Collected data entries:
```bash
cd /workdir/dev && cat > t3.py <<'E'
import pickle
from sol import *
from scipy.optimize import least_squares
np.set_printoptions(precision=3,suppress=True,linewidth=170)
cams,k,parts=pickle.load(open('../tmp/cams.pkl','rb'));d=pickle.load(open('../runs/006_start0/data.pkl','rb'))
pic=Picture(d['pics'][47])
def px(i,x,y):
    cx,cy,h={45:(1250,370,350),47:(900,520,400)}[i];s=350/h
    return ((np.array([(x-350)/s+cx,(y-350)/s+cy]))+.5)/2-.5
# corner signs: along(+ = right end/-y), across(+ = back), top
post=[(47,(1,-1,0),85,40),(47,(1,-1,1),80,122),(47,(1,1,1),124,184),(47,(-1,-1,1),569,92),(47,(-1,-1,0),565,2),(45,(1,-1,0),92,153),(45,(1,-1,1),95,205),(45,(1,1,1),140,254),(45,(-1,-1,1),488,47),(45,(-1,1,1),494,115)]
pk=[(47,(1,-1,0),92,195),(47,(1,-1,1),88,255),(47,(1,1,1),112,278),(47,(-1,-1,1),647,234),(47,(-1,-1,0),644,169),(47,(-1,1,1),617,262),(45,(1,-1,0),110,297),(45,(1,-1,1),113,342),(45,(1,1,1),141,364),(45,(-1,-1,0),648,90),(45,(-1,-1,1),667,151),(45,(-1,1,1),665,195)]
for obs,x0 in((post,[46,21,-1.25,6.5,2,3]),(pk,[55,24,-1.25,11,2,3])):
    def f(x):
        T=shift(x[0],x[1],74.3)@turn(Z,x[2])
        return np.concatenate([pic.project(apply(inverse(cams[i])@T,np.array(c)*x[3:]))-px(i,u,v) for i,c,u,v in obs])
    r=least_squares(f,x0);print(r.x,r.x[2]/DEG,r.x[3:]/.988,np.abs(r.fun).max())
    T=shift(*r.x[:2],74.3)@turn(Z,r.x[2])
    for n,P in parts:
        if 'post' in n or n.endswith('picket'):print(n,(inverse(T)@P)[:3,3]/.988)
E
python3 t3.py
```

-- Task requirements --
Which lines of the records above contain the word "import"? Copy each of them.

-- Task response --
import pickle
from sol import *
from scipy.optimize import least_squares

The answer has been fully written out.